Louisiana Swamp tour

Sometimes the stars align and you’re in the right place at the right time. You made no reservations, but they invite you in and you have one of the best experiences of the entire trip. I even found myself face to face with a Bald Eagle in the middle of the bayou. I was on what I think is the best swamp tour in Louisiana – Cajun Country Swamp Tours.

Louisiana Swamp tour

How to get to the Cajun Country Swamp Tours

Cajun Country Swamp Tours is located on Lake Martin in Breaux Bridge, Louisiana. The best way to get a Breaux Bridge is to rent a car in New Orleans and drive west past Baton Rouge on your way to Lafayette.

How to get to Lake Martin

As we were checking into the Bayou Cabins in Breaux Bridge, Rocky Sonnier, our host for the next two nights, suggested we check out the local lake. We had a few hours to kill before we took on a couple hundred crawfish for supper and headed on out. Following his roughly drawn, but extremely accurate, map, we drove in and out of the busy intersection that is Breaux Bridge and on our way to our wetland destination.

The Swamp Tour

We parked and got out of the car to wander around when a crawfish skiff filled with about 16 people emerged from Spanish moss draped Cypress trees. They disembarked and a few others waiting on the nearby pier jumped in. As it was about to leave, we asked the guide if it we could tag along. He said, “Sure, hop right in,” with his cajun-country twang. What followed were the best two hours of the trip.

Walter “Butch” Guchereau and his son, Shawn, our guide for the day, started Cajun Country Swamp Tours because “the swamps are our passion and sharing a few hours with people who love and enjoy nature is an enjoyable experience for us.” Their enthusiasm and honest-to-goodness love of the lake was evident to all of us in the boat.

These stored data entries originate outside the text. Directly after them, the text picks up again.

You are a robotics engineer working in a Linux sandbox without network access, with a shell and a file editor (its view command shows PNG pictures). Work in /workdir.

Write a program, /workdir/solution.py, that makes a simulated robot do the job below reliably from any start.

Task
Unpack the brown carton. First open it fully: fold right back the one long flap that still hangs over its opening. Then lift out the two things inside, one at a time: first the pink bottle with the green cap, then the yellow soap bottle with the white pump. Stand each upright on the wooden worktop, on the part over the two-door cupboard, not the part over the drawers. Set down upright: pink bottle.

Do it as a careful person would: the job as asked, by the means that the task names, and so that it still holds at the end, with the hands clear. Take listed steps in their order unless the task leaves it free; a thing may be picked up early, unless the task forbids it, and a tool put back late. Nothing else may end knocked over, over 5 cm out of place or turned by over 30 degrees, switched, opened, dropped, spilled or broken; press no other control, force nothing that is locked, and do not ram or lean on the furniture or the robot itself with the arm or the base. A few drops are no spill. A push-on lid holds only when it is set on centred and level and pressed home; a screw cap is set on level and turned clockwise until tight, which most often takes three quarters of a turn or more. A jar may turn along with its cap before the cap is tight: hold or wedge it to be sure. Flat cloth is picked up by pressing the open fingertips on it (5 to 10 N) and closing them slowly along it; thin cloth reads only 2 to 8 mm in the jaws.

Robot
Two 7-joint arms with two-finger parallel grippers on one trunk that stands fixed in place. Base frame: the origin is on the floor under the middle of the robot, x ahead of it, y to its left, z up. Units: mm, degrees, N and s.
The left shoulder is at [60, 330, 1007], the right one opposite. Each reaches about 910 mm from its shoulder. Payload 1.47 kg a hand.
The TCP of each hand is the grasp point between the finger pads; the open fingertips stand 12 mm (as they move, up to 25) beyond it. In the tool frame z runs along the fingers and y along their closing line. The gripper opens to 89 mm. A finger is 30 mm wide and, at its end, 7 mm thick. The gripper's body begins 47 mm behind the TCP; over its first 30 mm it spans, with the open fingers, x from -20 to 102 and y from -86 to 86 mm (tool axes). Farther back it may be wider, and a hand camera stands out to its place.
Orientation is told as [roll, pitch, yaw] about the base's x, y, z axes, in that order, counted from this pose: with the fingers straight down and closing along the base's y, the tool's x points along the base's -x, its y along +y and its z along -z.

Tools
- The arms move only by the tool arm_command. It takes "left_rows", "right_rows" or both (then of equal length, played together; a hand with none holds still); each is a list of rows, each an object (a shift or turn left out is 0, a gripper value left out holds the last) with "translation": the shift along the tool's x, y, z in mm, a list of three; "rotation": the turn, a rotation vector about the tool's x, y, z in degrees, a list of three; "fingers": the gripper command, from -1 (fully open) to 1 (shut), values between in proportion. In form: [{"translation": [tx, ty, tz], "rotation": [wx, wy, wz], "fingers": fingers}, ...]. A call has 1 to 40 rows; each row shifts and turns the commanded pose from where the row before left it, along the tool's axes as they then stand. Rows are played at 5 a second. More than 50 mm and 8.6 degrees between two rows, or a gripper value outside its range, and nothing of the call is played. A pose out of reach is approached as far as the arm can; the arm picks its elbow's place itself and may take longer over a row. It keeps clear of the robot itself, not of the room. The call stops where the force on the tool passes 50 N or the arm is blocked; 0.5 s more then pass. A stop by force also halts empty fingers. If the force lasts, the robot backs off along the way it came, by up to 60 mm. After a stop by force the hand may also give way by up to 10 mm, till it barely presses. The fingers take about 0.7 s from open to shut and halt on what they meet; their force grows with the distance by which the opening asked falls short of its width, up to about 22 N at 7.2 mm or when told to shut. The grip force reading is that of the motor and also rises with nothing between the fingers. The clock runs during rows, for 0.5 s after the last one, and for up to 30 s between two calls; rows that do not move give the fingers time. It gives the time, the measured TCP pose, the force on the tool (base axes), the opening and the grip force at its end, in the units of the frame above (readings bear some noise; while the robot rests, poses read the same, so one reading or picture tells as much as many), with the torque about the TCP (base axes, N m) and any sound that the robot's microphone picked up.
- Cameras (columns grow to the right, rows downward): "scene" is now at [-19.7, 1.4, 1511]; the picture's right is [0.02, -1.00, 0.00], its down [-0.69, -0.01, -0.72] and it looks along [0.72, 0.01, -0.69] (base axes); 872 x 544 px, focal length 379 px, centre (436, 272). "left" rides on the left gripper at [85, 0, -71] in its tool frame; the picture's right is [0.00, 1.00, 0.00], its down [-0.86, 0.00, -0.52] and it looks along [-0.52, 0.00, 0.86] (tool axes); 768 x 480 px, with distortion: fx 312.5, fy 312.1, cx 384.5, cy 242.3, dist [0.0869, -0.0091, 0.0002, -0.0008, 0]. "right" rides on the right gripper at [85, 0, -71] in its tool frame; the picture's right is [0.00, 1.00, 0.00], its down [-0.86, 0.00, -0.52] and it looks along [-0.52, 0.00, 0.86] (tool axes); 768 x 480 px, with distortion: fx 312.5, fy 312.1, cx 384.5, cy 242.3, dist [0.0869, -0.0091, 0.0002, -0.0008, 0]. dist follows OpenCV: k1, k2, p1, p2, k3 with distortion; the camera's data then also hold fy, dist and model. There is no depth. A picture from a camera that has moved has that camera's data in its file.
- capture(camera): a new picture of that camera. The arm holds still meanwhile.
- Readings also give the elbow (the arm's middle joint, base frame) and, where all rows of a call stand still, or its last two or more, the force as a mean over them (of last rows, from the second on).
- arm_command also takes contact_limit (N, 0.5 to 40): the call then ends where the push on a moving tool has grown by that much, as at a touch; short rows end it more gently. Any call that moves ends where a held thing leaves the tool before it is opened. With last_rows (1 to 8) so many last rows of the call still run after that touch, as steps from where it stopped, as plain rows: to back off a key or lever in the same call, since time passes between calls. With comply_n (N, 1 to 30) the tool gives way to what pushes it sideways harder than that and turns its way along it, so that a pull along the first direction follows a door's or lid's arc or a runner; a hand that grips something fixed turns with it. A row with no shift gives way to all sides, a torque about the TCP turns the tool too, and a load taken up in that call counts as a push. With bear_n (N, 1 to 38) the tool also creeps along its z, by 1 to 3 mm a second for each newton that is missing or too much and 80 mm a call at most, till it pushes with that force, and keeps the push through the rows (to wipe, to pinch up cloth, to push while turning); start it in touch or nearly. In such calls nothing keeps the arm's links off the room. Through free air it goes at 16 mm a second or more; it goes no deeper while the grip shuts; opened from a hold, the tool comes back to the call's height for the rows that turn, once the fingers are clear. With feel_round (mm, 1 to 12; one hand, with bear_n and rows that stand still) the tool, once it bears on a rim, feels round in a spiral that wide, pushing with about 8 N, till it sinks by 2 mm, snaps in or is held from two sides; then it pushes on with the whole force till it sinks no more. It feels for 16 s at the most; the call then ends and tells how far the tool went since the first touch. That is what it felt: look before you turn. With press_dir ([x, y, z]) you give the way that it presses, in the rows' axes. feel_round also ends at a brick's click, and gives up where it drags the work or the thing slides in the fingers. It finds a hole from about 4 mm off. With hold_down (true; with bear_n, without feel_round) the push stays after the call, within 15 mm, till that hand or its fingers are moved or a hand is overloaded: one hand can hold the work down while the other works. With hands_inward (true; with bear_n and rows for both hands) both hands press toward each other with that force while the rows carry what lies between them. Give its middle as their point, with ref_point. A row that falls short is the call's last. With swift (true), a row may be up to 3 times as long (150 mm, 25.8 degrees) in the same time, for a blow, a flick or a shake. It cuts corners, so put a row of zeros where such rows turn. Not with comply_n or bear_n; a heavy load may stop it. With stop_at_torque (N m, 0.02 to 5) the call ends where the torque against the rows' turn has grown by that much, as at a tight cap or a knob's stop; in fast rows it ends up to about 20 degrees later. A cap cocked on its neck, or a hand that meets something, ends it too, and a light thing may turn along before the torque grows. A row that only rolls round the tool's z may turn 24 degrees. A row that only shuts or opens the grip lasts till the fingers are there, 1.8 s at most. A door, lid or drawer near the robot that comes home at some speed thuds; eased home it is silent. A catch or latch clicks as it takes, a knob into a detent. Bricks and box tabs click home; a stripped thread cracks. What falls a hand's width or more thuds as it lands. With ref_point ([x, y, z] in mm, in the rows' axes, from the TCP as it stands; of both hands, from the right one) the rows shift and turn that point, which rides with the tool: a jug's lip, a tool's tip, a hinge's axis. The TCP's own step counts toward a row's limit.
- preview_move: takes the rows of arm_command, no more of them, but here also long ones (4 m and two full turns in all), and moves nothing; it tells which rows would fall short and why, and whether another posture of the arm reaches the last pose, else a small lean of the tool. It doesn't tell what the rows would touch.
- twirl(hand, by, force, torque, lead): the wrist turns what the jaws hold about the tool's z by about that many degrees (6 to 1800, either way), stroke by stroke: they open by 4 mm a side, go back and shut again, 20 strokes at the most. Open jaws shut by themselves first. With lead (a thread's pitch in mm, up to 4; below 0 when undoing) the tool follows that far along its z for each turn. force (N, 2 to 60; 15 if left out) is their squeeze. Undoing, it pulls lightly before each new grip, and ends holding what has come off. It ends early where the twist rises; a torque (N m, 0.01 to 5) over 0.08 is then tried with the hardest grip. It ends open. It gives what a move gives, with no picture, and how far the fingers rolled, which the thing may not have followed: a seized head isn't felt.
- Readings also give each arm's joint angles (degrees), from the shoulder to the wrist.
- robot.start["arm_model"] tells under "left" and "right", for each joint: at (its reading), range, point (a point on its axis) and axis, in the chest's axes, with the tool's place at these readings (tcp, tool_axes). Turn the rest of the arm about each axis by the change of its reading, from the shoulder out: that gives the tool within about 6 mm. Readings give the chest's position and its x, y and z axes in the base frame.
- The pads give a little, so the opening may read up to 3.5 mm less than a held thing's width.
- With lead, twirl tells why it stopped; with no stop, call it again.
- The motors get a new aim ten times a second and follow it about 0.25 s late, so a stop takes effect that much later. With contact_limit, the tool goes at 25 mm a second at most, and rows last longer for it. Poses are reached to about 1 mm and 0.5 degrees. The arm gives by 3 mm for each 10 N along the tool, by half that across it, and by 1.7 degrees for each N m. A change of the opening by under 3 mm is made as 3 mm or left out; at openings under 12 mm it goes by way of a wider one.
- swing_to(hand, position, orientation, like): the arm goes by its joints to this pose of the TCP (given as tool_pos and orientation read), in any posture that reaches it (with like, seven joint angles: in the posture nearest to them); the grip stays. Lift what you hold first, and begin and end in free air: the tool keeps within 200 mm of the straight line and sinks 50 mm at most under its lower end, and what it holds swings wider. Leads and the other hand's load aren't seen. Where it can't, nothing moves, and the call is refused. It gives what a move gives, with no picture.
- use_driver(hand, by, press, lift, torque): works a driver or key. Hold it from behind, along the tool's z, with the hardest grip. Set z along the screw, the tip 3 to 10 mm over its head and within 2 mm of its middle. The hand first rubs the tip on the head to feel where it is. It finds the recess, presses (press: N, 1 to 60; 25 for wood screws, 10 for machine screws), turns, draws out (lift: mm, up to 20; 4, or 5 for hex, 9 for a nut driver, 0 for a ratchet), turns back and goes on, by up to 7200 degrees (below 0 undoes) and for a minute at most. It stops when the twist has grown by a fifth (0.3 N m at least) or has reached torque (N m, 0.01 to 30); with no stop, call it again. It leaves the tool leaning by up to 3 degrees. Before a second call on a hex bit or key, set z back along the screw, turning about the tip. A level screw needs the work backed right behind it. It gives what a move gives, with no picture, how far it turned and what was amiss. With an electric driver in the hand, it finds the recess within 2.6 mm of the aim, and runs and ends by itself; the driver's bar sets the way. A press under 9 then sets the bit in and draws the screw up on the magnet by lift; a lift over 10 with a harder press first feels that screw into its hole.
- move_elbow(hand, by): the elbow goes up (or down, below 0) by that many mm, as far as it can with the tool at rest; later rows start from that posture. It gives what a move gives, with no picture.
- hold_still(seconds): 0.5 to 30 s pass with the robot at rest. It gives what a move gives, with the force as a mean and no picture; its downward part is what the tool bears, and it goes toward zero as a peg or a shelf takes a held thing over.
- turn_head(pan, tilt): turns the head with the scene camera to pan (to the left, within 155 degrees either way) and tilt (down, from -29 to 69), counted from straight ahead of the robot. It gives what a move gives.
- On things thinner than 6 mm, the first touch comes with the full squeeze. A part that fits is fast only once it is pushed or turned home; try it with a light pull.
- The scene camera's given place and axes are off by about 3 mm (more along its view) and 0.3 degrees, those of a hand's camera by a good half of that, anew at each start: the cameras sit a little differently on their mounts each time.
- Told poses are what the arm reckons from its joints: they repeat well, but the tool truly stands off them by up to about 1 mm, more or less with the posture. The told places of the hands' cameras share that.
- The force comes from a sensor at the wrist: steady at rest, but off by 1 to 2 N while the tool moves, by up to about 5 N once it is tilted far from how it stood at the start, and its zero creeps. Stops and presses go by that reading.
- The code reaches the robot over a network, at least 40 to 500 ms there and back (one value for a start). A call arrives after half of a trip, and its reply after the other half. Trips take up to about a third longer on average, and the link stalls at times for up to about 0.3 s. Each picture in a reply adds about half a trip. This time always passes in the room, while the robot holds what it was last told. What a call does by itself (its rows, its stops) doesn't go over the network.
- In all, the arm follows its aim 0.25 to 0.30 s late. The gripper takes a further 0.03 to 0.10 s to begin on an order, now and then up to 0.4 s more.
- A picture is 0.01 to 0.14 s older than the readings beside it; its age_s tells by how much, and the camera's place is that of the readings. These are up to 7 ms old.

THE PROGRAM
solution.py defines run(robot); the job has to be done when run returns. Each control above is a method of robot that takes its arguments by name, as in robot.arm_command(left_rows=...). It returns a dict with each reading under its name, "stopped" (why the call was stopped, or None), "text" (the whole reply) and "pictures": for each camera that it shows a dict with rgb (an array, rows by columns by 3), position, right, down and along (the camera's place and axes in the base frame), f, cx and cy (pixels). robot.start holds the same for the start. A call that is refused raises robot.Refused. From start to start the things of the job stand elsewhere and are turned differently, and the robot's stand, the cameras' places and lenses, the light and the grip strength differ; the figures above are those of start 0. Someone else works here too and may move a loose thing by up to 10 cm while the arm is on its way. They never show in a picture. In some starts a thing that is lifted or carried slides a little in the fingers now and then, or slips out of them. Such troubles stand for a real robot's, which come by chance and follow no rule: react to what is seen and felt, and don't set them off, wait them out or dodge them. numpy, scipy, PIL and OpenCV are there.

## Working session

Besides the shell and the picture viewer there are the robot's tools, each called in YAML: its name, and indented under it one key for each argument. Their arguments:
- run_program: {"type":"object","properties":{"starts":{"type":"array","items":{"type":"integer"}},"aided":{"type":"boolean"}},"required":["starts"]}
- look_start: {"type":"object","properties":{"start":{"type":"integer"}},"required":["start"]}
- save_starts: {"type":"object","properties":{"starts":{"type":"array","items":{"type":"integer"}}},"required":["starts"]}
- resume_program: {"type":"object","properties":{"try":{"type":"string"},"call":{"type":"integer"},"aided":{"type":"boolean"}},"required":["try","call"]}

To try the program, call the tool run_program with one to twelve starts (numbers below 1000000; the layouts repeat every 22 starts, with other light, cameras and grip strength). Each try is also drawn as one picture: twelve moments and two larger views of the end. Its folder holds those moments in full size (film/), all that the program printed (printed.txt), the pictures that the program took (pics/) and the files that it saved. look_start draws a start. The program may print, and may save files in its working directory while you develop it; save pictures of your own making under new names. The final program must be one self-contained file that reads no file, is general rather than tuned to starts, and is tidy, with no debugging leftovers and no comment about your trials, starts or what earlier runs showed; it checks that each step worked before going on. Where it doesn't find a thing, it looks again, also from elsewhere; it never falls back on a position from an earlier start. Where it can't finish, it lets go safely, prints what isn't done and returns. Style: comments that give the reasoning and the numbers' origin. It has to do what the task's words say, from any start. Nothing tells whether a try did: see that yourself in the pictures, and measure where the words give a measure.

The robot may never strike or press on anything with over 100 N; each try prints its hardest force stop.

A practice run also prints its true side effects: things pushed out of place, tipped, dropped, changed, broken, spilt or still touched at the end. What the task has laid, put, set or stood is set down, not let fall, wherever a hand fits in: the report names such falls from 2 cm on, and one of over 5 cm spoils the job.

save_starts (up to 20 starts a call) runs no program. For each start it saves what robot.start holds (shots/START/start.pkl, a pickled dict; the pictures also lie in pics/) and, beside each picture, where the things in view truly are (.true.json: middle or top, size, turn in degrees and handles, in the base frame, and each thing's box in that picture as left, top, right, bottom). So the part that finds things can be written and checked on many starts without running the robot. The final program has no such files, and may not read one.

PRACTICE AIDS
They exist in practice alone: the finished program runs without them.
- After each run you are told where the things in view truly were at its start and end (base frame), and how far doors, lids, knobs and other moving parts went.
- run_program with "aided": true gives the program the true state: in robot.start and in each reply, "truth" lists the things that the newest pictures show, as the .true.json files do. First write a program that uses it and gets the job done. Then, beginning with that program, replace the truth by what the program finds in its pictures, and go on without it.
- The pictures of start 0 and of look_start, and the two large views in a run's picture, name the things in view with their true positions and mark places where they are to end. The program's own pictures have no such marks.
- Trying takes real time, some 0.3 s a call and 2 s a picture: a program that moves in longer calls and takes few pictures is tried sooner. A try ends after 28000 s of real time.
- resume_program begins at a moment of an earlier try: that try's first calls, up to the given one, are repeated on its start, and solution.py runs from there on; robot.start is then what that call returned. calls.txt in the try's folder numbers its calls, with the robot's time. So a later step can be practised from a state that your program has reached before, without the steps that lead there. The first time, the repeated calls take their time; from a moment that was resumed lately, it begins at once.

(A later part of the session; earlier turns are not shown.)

As we meandered at a snail’s pace through the majestic Cypress tress, we were also falling in love. Shawn regaled us with interesting tidbits about the bayou as a whole and the lake specifically, but it was the stillness that took hold of me.

The reflections tricked us into thinking we could see the bottom, but it was too deep and the trees reached right now down into darkness below us.

The only sound we heard was the low hum of the outboard motor and Shawn’s whispers as he pointed out the flora and fauna surrounding us.  Then he shut off the motor and we would drift between the trees pushing low slung branches out of the way, until we got to where Shawn wanted us to be.

Lake Martin is home to the parrot feather and the pennywort, as well as alligator grass. Its spiked bulrush was first used to make candles as it can be dipped in wax and then lit.

Not only home to mosses and grasses, the lovely iris pops her head out of the water as well.

The atmospheric Spanish Moss is really a misnomer as it is neither Spanish nor a moss, but a flowering plant that come most likely from South America. The story goes that a Spaniard fell in love with a native American girl. He tied her to the tree and his beard got caught, drawing them together forever and eventually becoming part of the tree in perpetuity.

A few of the trees are affected by Christmas lichen, so called for its red and green color. Technically, it’s a fungus that’s red as a christmas wreath. They say the plant and the fungus took a “liken” to each other…thus, lichen. The sun burns it off but since it rarely gets sunny down here they are here to stay.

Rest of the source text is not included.